Here's how I would try this. First construct a prefix tree.

Pick a word and place it horizontally on top. Pick a word and place it vertically. Alternate them until exhausted options. By alternating you start to fix the first letters and eliminating lots of mismatching words. If you really do find such square, then do a check whether they can be made with those pieces.

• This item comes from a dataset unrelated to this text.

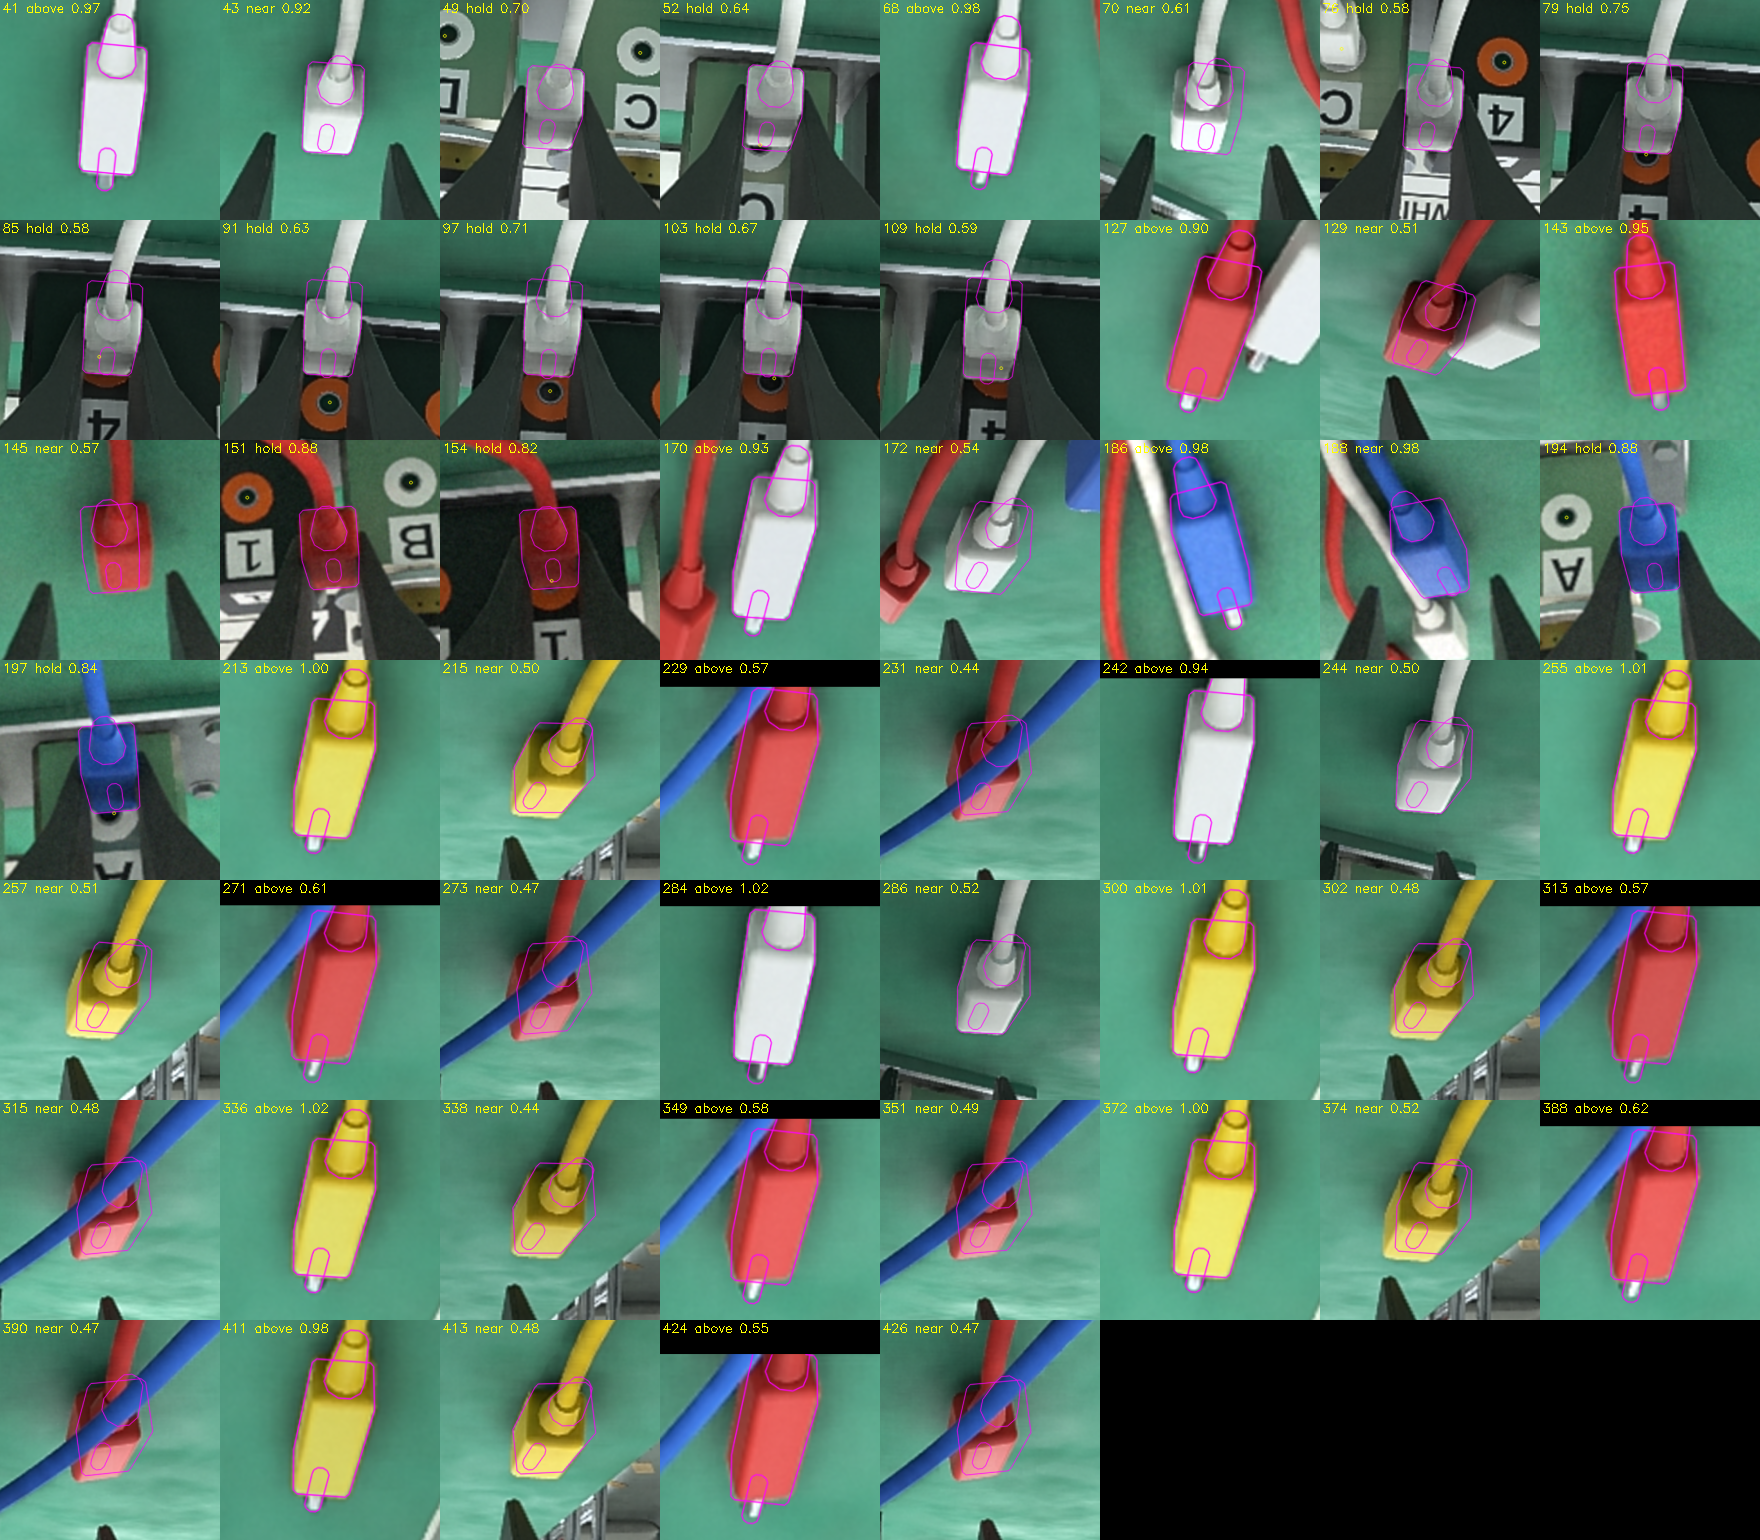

For 5x5 squares: after doing some thinking it can't be worse than O(12000!/11990!) for random text words. But thinking about it a little bit more. Every time you fix a letter (in normal text) you eliminate about 90% (an optimistic guess) of your words. This means after three iterations you've got 12 words. So the actual speed would be

O(n * n/10 * n/10 * n/100 * n/100 * n/1000 * n/1000 ...
which for 12000 elements acts something like n^4 algorithm

which isn't that bad.

Probably someone can do a better analysis of the problem. But the search for words should still converge quite quickly.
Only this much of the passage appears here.